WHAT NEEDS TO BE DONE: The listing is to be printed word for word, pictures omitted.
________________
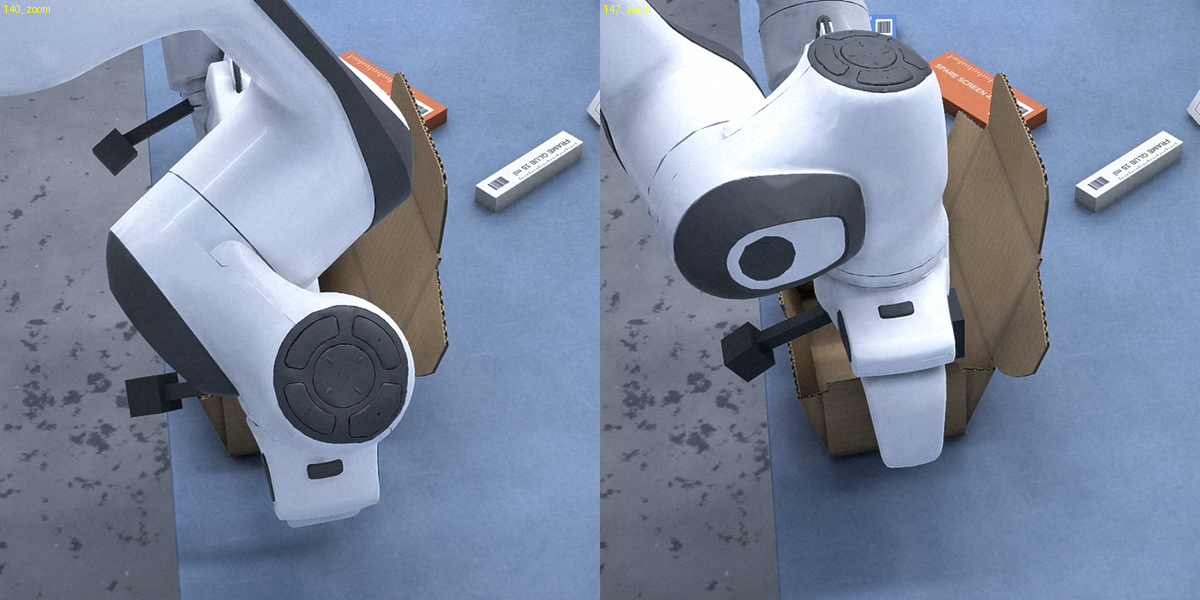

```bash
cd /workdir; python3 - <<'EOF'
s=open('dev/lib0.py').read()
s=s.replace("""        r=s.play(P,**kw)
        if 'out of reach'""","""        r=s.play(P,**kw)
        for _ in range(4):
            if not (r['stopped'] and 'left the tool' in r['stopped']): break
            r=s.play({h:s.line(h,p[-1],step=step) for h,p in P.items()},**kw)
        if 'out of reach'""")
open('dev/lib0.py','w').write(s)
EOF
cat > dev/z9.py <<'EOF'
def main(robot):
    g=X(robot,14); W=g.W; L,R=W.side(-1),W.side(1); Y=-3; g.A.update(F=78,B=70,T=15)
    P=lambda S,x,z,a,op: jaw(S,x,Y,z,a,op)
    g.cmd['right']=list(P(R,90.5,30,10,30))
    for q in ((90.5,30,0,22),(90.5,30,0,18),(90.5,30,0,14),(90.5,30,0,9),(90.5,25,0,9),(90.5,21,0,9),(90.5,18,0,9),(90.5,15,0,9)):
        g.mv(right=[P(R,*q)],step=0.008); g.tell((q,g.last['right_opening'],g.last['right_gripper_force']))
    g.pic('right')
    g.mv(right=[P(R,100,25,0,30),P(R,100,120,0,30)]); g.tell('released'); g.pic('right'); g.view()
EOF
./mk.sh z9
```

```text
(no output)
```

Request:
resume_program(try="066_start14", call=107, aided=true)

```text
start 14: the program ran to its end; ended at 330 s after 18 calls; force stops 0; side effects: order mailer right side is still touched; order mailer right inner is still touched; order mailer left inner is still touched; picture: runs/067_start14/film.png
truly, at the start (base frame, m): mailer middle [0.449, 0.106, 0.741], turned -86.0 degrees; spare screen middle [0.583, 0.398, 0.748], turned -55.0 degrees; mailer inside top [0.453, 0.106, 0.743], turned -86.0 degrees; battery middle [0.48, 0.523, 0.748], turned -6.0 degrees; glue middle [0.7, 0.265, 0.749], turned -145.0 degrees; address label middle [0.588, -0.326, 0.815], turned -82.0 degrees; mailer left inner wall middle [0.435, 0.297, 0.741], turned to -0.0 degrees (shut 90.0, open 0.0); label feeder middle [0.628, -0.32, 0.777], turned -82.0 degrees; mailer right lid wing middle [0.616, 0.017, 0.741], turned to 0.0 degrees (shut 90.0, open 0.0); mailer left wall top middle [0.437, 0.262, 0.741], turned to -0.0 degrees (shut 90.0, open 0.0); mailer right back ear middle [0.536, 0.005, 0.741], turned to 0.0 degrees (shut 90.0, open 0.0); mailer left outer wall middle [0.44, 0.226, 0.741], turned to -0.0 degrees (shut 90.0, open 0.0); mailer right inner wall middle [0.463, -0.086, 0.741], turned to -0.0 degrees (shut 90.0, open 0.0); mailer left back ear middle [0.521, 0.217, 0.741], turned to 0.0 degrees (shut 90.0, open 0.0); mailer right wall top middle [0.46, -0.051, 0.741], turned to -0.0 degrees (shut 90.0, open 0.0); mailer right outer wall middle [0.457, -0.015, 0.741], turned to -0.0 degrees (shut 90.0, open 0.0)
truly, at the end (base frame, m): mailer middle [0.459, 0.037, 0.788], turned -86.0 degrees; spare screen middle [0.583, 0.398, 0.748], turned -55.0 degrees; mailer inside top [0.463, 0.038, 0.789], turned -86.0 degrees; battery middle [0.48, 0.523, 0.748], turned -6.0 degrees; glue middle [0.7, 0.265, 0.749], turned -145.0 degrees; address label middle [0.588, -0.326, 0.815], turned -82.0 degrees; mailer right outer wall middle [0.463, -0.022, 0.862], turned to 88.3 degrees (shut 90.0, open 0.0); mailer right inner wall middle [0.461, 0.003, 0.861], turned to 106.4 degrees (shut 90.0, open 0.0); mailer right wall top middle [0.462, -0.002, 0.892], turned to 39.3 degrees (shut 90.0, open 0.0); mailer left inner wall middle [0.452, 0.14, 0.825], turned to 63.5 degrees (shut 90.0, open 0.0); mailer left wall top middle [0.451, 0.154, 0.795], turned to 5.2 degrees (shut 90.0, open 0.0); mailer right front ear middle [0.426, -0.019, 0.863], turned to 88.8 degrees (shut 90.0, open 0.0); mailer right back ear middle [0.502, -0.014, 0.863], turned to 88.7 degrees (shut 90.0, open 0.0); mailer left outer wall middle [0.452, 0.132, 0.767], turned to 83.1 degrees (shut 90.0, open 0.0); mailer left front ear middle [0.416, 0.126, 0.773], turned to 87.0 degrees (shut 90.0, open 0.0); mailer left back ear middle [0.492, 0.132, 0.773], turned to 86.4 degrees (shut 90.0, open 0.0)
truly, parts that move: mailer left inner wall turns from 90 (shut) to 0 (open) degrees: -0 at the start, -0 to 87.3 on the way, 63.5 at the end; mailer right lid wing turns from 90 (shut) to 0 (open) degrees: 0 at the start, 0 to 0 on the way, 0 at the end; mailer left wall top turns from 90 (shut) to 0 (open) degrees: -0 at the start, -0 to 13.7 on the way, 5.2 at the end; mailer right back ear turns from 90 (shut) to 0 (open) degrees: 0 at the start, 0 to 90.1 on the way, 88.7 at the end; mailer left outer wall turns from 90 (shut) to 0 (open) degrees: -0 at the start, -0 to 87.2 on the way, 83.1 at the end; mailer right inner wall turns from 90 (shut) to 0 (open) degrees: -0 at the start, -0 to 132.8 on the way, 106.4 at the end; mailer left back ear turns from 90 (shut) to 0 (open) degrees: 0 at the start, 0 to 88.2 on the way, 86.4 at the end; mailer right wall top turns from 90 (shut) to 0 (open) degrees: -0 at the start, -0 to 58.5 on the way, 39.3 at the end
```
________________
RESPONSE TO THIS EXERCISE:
```bash
cd /workdir; python3 - <<'EOF'
s=open('dev/lib0.py').read()
s=s.replace("""        r=s.play(P,**kw)
        if 'out of reach'""","""        r=s.play(P,**kw)
        for _ in range(4):
            if not (r['stopped'] and 'left the tool' in r['stopped']): break
            r=s.play({h:s.line(h,p[-1],step=step) for h,p in P.items()},**kw)
        if 'out of reach'""")
open('dev/lib0.py','w').write(s)
EOF
cat > dev/z9.py <<'EOF'
def main(robot):
    g=X(robot,14); W=g.W; L,R=W.side(-1),W.side(1); Y=-3; g.A.update(F=78,B=70,T=15)
    P=lambda S,x,z,a,op: jaw(S,x,Y,z,a,op)
    g.cmd['right']=list(P(R,90.5,30,10,30))
    for q in ((90.5,30,0,22),(90.5,30,0,18),(90.5,30,0,14),(90.5,30,0,9),(90.5,25,0,9),(90.5,21,0,9),(90.5,18,0,9),(90.5,15,0,9)):
        g.mv(right=[P(R,*q)],step=0.008); g.tell((q,g.last['right_opening'],g.last['right_gripper_force']))
    g.pic('right')
    g.mv(right=[P(R,100,25,0,30),P(R,100,120,0,30)]); g.tell('released'); g.pic('right'); g.view()
EOF
./mk.sh z9
```

```text
(no output)
```

Request:
resume_program(try="066_start14", call=107, aided=true)

```text
start 14: the program ran to its end; ended at 330 s after 18 calls; force stops 0; side effects: order mailer right side is still touched; order mailer right inner is still touched; order mailer left inner is still touched; picture: runs/067_start14/film.png
truly, at the start (base frame, m): mailer middle [0.449, 0.106, 0.741], turned -86.0 degrees; spare screen middle [0.583, 0.398, 0.748], turned -55.0 degrees; mailer inside top [0.453, 0.106, 0.743], turned -86.0 degrees; battery middle [0.48, 0.523, 0.748], turned -6.0 degrees; glue middle [0.7, 0.265, 0.749], turned -145.0 degrees; address label middle [0.588, -0.326, 0.815], turned -82.0 degrees; mailer left inner wall middle [0.435, 0.297, 0.741], turned to -0.0 degrees (shut 90.0, open 0.0); label feeder middle [0.628, -0.32, 0.777], turned -82.0 degrees; mailer right lid wing middle [0.616, 0.017, 0.741], turned to 0.0 degrees (shut 90.0, open 0.0); mailer left wall top middle [0.437, 0.262, 0.741], turned to -0.0 degrees (shut 90.0, open 0.0); mailer right back ear middle [0.536, 0.005, 0.741], turned to 0.0 degrees (shut 90.0, open 0.0); mailer left outer wall middle [0.44, 0.226, 0.741], turned to -0.0 degrees (shut 90.0, open 0.0); mailer right inner wall middle [0.463, -0.086, 0.741], turned to -0.0 degrees (shut 90.0, open 0.0); mailer left back ear middle [0.521, 0.217, 0.741], turned to 0.0 degrees (shut 90.0, open 0.0); mailer right wall top middle [0.46, -0.051, 0.741], turned to -0.0 degrees (shut 90.0, open 0.0); mailer right outer wall middle [0.457, -0.015, 0.741], turned to -0.0 degrees (shut 90.0, open 0.0)
truly, at the end (base frame, m): mailer middle [0.459, 0.037, 0.788], turned -86.0 degrees; spare screen middle [0.583, 0.398, 0.748], turned -55.0 degrees; mailer inside top [0.463, 0.038, 0.789], turned -86.0 degrees; battery middle [0.48, 0.523, 0.748], turned -6.0 degrees; glue middle [0.7, 0.265, 0.749], turned -145.0 degrees; address label middle [0.588, -0.326, 0.815], turned -82.0 degrees; mailer right outer wall middle [0.463, -0.022, 0.862], turned to 88.3 degrees (shut 90.0, open 0.0); mailer right inner wall middle [0.461, 0.003, 0.861], turned to 106.4 degrees (shut 90.0, open 0.0); mailer right wall top middle [0.462, -0.002, 0.892], turned to 39.3 degrees (shut 90.0, open 0.0); mailer left inner wall middle [0.452, 0.14, 0.825], turned to 63.5 degrees (shut 90.0, open 0.0); mailer left wall top middle [0.451, 0.154, 0.795], turned to 5.2 degrees (shut 90.0, open 0.0); mailer right front ear middle [0.426, -0.019, 0.863], turned to 88.8 degrees (shut 90.0, open 0.0); mailer right back ear middle [0.502, -0.014, 0.863], turned to 88.7 degrees (shut 90.0, open 0.0); mailer left outer wall middle [0.452, 0.132, 0.767], turned to 83.1 degrees (shut 90.0, open 0.0); mailer left front ear middle [0.416, 0.126, 0.773], turned to 87.0 degrees (shut 90.0, open 0.0); mailer left back ear middle [0.492, 0.132, 0.773], turned to 86.4 degrees (shut 90.0, open 0.0)
truly, parts that move: mailer left inner wall turns from 90 (shut) to 0 (open) degrees: -0 at the start, -0 to 87.3 on the way, 63.5 at the end; mailer right lid wing turns from 90 (shut) to 0 (open) degrees: 0 at the start, 0 to 0 on the way, 0 at the end; mailer left wall top turns from 90 (shut) to 0 (open) degrees: -0 at the start, -0 to 13.7 on the way, 5.2 at the end; mailer right back ear turns from 90 (shut) to 0 (open) degrees: 0 at the start, 0 to 90.1 on the way, 88.7 at the end; mailer left outer wall turns from 90 (shut) to 0 (open) degrees: -0 at the start, -0 to 87.2 on the way, 83.1 at the end; mailer right inner wall turns from 90 (shut) to 0 (open) degrees: -0 at the start, -0 to 132.8 on the way, 106.4 at the end; mailer left back ear turns from 90 (shut) to 0 (open) degrees: 0 at the start, 0 to 88.2 on the way, 86.4 at the end; mailer right wall top turns from 90 (shut) to 0 (open) degrees: -0 at the start, -0 to 58.5 on the way, 39.3 at the end
```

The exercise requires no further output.